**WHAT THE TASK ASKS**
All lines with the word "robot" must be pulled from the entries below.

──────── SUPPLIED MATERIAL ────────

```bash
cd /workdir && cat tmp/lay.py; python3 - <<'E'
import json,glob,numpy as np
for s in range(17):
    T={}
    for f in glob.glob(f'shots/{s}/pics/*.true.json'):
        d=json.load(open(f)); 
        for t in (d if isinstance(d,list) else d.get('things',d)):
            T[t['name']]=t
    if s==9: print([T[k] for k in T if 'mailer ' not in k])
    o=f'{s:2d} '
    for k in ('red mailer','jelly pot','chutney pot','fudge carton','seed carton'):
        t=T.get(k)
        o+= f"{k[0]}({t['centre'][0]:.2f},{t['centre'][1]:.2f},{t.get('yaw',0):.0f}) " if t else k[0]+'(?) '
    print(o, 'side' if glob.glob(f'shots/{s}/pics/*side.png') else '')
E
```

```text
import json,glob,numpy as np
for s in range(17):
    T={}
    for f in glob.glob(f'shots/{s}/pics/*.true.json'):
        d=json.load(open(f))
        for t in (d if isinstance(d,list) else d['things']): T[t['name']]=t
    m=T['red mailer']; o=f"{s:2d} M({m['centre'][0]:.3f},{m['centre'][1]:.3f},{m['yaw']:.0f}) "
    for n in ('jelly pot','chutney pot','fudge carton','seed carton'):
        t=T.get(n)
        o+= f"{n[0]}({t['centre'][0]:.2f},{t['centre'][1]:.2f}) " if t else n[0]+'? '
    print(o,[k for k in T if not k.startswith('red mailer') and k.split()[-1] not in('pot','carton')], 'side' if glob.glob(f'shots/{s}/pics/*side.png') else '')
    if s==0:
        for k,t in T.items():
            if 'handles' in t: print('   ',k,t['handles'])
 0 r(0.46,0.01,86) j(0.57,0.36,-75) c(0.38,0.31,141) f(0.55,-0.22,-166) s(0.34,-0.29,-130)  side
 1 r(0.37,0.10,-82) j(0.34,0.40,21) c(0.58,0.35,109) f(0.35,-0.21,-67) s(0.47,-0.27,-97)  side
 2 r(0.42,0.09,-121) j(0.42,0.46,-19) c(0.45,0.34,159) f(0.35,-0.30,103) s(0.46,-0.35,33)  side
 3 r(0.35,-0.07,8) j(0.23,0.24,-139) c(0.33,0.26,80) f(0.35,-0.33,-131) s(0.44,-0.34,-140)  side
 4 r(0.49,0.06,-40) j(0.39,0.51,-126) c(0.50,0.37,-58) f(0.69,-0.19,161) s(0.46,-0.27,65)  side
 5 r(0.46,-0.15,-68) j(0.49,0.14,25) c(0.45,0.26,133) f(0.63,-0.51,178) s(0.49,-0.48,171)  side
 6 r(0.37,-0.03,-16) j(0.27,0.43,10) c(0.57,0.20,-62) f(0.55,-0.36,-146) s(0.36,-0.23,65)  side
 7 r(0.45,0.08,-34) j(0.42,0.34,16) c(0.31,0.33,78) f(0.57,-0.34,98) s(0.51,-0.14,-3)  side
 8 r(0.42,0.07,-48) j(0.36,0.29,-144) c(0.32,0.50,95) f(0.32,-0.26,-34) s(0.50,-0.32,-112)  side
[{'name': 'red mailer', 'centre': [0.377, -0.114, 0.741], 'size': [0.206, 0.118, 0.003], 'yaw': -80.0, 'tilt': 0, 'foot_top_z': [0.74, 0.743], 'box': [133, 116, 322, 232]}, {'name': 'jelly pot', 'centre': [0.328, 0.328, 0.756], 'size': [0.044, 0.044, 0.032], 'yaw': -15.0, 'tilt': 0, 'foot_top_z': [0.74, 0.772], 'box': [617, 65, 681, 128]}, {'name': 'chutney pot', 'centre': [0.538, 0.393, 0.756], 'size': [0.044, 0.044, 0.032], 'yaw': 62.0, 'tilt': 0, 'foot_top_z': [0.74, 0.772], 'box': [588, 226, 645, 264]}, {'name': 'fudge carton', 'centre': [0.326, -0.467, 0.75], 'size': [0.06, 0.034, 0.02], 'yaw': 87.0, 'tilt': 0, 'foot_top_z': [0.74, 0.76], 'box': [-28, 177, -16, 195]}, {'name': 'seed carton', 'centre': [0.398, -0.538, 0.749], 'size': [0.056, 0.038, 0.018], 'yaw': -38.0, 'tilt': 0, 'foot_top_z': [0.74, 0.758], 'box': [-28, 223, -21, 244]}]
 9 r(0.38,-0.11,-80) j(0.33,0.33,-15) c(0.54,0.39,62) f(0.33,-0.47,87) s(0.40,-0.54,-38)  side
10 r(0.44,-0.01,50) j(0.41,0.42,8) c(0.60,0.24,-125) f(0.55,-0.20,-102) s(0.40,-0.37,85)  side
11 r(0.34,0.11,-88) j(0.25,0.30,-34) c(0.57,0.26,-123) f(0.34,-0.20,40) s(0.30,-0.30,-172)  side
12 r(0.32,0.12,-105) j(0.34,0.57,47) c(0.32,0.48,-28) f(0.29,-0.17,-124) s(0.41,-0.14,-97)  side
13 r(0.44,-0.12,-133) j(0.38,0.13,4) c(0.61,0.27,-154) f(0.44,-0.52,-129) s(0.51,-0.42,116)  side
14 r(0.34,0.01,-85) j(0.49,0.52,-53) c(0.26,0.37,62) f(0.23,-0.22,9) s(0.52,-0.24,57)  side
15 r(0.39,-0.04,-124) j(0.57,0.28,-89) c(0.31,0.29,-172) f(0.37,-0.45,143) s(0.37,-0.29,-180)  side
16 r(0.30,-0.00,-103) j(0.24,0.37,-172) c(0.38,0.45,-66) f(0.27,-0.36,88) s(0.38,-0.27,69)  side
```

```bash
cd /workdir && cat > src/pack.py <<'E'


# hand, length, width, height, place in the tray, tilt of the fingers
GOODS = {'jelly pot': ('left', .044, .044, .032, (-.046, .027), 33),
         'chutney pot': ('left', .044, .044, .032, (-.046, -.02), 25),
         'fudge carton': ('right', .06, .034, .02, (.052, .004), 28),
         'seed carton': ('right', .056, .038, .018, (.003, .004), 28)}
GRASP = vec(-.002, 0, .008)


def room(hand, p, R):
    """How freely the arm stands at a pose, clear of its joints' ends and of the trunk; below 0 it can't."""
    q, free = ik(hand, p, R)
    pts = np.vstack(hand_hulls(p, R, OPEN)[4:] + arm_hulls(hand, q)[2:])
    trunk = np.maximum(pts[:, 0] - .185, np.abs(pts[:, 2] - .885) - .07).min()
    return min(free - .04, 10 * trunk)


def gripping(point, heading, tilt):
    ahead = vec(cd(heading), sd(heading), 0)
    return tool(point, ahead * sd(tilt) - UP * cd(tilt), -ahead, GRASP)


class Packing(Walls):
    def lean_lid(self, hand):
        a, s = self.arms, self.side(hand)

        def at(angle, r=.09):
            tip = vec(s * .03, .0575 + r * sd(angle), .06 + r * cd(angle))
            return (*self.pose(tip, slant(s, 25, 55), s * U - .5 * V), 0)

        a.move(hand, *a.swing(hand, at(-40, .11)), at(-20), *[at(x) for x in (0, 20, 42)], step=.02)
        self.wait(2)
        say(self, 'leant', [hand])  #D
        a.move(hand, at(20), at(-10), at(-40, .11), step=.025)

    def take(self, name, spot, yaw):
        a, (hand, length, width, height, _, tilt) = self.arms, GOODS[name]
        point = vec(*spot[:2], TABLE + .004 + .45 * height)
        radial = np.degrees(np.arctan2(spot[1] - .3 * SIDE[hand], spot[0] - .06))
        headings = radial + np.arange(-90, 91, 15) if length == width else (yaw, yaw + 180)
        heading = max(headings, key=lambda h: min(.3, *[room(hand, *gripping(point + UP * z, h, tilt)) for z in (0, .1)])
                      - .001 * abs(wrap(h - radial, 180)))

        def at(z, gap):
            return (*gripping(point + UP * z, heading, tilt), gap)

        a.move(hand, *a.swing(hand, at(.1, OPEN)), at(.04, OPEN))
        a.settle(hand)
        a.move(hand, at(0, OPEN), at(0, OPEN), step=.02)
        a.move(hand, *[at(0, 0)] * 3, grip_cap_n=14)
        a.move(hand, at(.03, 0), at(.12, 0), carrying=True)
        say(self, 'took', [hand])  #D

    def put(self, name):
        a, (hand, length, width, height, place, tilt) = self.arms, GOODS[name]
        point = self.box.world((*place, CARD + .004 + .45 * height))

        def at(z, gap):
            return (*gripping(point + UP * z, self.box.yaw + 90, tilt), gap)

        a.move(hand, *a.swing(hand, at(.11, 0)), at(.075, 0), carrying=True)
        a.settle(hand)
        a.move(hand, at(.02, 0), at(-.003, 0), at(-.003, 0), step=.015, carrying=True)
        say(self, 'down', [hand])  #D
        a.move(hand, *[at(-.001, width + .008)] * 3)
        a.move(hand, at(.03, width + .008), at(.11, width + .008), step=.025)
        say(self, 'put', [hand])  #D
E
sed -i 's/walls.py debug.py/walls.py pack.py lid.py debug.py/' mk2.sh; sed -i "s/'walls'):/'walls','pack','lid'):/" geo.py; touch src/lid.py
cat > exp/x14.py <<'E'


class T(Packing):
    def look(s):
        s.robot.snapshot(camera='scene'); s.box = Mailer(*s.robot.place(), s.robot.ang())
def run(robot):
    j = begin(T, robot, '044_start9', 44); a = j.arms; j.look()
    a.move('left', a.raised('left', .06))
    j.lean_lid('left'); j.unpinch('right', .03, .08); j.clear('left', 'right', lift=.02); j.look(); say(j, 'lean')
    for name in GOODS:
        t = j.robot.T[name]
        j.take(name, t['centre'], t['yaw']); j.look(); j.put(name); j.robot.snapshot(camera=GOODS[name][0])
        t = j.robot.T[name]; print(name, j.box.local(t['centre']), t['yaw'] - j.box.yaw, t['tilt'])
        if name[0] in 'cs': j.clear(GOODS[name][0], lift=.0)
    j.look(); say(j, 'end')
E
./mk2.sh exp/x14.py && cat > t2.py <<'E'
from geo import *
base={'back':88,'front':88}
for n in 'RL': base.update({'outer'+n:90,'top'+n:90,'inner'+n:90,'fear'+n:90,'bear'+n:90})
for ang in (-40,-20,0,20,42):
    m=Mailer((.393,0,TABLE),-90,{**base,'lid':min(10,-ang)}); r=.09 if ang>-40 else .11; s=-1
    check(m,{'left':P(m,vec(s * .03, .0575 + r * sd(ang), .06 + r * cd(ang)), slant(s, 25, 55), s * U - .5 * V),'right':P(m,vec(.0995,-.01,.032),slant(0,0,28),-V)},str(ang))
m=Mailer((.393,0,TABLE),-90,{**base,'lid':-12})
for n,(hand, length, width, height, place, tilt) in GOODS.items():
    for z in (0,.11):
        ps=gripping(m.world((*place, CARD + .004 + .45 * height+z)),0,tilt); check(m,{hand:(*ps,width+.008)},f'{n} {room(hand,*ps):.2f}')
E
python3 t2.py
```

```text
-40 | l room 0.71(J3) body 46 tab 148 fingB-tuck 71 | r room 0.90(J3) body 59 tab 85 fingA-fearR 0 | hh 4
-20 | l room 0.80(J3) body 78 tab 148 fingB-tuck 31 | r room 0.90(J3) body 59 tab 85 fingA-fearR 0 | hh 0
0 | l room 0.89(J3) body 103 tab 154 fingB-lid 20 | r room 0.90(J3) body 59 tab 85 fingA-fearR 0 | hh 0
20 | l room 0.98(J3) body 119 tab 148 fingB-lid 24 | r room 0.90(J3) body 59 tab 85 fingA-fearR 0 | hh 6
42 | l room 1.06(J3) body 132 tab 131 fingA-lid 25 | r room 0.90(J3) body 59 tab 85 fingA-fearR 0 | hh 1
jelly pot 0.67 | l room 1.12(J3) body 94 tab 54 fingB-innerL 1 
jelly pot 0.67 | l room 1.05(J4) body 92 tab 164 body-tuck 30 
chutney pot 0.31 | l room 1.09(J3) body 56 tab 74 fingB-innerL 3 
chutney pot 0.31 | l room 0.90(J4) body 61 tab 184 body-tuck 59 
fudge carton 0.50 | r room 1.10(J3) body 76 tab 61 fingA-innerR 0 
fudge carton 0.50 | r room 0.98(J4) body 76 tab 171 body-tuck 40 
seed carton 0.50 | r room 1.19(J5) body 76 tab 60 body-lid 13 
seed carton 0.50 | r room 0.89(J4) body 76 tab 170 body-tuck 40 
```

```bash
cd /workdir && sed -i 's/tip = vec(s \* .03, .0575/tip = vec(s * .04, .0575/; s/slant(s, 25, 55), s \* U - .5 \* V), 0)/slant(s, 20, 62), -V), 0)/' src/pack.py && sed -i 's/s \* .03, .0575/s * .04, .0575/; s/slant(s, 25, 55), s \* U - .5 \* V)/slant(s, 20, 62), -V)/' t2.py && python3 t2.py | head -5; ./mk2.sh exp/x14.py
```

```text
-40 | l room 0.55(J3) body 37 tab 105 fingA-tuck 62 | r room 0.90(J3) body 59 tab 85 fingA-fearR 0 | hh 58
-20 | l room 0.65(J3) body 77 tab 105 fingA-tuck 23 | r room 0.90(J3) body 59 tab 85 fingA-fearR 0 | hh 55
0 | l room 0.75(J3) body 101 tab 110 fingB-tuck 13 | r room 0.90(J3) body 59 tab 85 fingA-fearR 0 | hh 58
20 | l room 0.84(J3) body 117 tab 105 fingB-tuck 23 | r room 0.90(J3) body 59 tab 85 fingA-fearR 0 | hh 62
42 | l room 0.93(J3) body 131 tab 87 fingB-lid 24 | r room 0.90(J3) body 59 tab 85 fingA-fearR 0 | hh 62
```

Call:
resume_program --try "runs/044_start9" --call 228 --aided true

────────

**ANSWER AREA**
        s.robot.snapshot(camera='scene'); s.box = Mailer(*s.robot.place(), s.robot.ang())
def run(robot):
    j = begin(T, robot, '044_start9', 44); a = j.arms; j.look()
        t = j.robot.T[name]
        j.take(name, t['centre'], t['yaw']); j.look(); j.put(name); j.robot.snapshot(camera=GOODS[name][0])
        t = j.robot.T[name]; print(name, j.box.local(t['centre']), t['yaw'] - j.box.yaw, t['tilt'])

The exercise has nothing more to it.